E' riportata una procedura standard per l'analisi di un olio
Reagenti
  • acido solforico al 98%
  • metanolo
  • n-esano
  • standard singoli o in miscela dei principali esteri metilici degli acidi grassi
  • carbonato di sodio
  • solfato di sodio anidro (oppure solfato di magnesio anidro)
Attrezzatura
  • gas-cromatografo equipaggiato con colonna capillare polare, per esempio EC-WAX (30 m) e rivelatore FID
  • integratore o computer
  • bagno riscaldante
  • fiala da 20 mL munita di setto rivestito in teflon e ghiera in allumino (con cup crimper)
  • pipetta graduata da 1 mL
  • pipetta tarata da 2 mL
  • pipetta tarata da 5 mL
  • pipetta Pasteur con tettarella
  • siringa da GC da 5 μL
  • spatolina in acciaio
  • 6 matracci da 2 o 5 mL
PROCEDIMENTO

Preliminarmente è necessario metilare i campioni di lipide, quindi si procede all'analisi sul gas-cromatografo opportunamente impostato.
  1. Introdurre nella fiala circa 0.5 g di campione di olio;
  2. Aggiungere 2 mL di metanolo e 80 μL di acido solforico concentrato (98%) utilizzando una pipetta graduata da 1.0 mL.
    3. Att. Seguire questo ordine di aggiunta dei reagenti. L'acido solforico va introdotto con cautela perché la sua solvatazione è fortemente esotermica.
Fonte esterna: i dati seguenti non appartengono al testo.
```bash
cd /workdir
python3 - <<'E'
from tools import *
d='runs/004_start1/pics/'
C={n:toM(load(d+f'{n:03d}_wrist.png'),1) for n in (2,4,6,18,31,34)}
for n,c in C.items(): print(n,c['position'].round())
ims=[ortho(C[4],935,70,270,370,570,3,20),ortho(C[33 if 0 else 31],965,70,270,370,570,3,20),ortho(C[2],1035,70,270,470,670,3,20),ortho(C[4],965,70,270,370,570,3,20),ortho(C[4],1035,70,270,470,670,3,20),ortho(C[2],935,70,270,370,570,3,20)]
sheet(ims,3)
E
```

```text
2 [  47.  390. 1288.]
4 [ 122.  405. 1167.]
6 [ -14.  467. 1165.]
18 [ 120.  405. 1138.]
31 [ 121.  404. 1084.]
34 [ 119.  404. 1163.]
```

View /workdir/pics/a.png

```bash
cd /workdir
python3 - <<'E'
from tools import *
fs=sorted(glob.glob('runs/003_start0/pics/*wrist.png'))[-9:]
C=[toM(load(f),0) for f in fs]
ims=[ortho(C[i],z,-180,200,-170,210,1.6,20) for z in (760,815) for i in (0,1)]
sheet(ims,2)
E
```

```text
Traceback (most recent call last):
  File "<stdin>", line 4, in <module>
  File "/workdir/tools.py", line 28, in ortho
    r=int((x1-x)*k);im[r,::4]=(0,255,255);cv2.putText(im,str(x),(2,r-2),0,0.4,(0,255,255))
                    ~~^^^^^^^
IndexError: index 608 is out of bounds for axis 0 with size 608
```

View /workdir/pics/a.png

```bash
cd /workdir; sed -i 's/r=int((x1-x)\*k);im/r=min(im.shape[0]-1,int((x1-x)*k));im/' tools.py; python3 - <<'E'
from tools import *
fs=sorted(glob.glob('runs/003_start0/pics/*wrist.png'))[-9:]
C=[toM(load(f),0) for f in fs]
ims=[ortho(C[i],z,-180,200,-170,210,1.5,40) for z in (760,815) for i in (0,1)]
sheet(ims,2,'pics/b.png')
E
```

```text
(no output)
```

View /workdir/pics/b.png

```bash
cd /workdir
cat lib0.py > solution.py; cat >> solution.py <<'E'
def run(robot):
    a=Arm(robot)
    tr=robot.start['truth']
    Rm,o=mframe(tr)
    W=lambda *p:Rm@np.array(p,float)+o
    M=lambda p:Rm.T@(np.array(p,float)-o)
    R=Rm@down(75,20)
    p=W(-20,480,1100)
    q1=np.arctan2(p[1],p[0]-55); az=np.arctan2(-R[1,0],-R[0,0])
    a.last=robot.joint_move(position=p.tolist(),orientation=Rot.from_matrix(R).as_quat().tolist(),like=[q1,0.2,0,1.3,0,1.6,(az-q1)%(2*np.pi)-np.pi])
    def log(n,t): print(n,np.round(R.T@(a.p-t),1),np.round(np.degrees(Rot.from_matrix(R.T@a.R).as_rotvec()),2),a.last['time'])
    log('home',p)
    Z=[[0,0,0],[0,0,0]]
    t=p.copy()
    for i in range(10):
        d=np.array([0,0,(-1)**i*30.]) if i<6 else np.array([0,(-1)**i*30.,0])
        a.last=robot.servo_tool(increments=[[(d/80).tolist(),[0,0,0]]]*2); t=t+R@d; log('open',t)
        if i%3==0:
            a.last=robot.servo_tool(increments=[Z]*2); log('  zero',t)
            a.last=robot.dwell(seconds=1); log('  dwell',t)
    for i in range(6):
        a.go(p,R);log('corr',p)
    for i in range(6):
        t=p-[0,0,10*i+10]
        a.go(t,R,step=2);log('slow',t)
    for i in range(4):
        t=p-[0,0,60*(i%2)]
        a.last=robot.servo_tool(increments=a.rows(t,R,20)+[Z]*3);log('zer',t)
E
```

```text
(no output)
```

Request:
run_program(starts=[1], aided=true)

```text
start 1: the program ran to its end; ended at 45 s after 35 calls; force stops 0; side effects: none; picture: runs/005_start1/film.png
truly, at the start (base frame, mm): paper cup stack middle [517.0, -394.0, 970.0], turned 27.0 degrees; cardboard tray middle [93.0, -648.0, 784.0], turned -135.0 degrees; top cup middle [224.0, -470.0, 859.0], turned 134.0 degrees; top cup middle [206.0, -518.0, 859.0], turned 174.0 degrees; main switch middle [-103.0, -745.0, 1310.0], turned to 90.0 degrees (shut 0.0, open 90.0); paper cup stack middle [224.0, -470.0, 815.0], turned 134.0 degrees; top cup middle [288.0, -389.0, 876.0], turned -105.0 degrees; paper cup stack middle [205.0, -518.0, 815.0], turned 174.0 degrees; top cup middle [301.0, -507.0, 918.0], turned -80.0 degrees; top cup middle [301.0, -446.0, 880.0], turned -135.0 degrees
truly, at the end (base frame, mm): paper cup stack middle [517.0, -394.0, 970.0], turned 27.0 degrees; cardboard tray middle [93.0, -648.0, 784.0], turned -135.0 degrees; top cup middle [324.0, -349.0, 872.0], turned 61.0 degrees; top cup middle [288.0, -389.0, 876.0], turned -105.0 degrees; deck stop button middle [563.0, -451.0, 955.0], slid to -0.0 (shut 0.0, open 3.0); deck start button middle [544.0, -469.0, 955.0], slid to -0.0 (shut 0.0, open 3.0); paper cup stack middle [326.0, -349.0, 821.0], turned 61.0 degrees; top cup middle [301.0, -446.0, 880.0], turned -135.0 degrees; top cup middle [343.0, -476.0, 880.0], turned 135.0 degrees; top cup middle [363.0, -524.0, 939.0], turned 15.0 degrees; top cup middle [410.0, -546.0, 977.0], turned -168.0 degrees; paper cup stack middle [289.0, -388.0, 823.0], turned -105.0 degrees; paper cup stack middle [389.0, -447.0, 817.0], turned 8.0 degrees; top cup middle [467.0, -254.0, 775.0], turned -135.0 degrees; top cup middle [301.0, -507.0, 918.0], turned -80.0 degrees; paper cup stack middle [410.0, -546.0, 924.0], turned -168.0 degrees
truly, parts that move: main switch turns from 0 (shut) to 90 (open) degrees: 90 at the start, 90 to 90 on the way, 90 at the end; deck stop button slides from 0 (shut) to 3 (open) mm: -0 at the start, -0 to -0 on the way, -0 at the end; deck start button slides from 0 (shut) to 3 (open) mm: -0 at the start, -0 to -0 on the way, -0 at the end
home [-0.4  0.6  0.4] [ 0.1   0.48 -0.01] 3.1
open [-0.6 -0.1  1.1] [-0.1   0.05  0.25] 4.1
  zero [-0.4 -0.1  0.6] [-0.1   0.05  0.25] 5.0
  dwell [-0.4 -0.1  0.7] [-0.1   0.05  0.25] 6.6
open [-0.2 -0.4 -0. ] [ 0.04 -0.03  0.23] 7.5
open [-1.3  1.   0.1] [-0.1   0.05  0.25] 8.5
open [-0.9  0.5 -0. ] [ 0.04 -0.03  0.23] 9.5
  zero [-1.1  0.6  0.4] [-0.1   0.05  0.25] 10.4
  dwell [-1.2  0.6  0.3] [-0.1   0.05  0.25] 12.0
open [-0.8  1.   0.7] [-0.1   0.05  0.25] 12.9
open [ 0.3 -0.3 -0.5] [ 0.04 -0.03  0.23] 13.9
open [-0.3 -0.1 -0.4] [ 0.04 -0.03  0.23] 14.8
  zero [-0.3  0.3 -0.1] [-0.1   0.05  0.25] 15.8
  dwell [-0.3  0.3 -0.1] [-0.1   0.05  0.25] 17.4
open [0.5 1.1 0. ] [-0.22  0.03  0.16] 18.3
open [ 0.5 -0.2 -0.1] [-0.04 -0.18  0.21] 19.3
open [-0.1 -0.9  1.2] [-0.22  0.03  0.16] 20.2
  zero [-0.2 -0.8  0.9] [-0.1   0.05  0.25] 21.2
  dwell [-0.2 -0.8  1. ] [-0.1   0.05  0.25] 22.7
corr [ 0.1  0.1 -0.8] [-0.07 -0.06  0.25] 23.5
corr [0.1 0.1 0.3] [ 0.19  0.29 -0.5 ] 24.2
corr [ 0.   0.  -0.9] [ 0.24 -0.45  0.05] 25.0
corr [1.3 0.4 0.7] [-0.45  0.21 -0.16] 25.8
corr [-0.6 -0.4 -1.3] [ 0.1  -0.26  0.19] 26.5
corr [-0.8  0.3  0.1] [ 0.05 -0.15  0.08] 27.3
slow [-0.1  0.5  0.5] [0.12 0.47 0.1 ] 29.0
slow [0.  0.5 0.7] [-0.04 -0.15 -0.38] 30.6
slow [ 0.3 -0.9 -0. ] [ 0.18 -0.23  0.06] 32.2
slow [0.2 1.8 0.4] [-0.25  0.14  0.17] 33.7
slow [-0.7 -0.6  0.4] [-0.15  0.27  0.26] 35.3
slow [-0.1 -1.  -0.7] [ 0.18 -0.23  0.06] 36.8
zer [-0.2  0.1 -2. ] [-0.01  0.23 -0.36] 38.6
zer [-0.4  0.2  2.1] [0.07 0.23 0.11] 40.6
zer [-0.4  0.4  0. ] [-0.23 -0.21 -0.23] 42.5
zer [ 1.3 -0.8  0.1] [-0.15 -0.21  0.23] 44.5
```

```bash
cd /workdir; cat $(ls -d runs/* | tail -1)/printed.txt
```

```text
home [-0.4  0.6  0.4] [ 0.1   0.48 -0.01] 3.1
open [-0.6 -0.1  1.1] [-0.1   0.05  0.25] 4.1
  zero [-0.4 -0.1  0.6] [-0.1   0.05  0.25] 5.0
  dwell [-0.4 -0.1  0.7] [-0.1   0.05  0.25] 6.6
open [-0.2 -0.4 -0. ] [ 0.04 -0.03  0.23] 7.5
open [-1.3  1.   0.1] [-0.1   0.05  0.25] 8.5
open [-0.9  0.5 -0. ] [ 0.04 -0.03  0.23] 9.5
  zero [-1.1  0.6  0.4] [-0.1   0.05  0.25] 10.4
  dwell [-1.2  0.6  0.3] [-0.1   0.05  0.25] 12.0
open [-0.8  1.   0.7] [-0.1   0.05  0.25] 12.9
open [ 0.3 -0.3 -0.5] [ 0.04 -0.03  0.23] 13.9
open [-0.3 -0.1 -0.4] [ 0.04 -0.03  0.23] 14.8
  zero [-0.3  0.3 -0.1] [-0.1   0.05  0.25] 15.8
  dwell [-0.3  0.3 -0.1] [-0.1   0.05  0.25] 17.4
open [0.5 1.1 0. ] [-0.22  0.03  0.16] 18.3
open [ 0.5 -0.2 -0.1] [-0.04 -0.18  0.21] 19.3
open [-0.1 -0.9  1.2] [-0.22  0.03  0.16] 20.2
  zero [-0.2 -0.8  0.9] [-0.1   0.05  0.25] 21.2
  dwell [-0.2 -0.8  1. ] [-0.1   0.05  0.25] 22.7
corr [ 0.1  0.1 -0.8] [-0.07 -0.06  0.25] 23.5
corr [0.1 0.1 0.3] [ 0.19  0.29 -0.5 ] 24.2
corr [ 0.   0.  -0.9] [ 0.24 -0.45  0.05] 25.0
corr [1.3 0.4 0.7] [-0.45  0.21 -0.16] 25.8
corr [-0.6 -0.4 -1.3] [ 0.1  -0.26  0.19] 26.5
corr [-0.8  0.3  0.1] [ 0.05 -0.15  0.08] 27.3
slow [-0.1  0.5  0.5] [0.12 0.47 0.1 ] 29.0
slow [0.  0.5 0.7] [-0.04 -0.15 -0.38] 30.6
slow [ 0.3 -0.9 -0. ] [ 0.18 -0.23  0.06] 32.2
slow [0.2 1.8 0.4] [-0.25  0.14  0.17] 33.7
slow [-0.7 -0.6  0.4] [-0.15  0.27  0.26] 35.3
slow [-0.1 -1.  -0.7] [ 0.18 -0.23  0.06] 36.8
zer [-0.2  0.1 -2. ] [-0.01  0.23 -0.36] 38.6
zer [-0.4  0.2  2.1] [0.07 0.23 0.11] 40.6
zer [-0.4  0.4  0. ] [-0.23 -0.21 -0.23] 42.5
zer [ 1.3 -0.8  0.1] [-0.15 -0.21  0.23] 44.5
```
  3. Chiudere con setto e ghiera la fiala;
  4. Indossando occhiali protettivi porre la fiala in un bagno termostatico alla temperatura di 80 °C per 40 minuti;
  5. Nel frattempo preparare una soluzione sciogliendo la minima quantità possibile per ogni estere metilico a disposizione in n-esano, e successivamente una soluzione contenente una miscela di questi, utilizzando dei matracci da 2 o 5 mL od una fiala con tappo, di volume opportuno; se invece è disponibile una miscela standard commerciale, diluirla opportunamente prima di iniettarla;
  6. Raffreddare la fiala a temperatura ambiente con acqua corrente, dopo aver tolto il sostegno metallico;
  7. Aprire la fiala e introdurre 5 mL di n-esano;
  8. Agitare bene in modo da estrarre completamente gli esteri metilici nella fase organica (strato superiore) e poi separare la fase organica (per esempio con una Pasteur) e conservarla a parte; se la soluzione è appena torbida (per la presenza di acido solforico), aggiungere del carbonato di sodio e agitare fino al termine dell'effervescenza; aggiungere poi del solfato di sodio o di magnesio anidro per eliminare l'acqua residua;
  9. Impostare l'apparecchio: una colonna cromatografica adatta è una EC-WAX. Si imposta il metodo di analisi (tra cui i valori di T iniettore, T rivelatore, T colonna; i valori normalmente impiegati con una colonna EC-WAX sono: T iniettore = 230 – 250 °C, T rivelatore = 260 °C, T colonna = 180 – 200 °C). Si regola il flusso del gas di trasporto (per es. 14 psi (se necessario). Si selezionano i parametri di acquisizione ed integrazione del segnale;
  10. Iniettare i singoli standard, 0.3 μL, e poi la miscela di questi, verificando la sequenza di uscita;
  11. Se tutti i picchi risultano separati procedere col campione, altrimenti modificare le condizioni di separazione (T della colonna od eventuale rampa di temperatura);
  12. Iniettare 0.3 μL di campione (fase organica) nel gas-cromatografo nelle condizioni scelte, 2 o 3 volte.
Elaborazione dati

Dai cromatogrammi ricavare una tabella con i componenti e i relativi tempi di ritenzione e aree. Calcolare i fattori di risposta (cfr. sopra). Calcolare le aree percentuali per ogni componente ed il valore medio con deviazione standard, se il campione è stato analizzato più volte.
Riportare nella relazione un cromatogramma della miscela degli standard ed un cromatogramma del campione.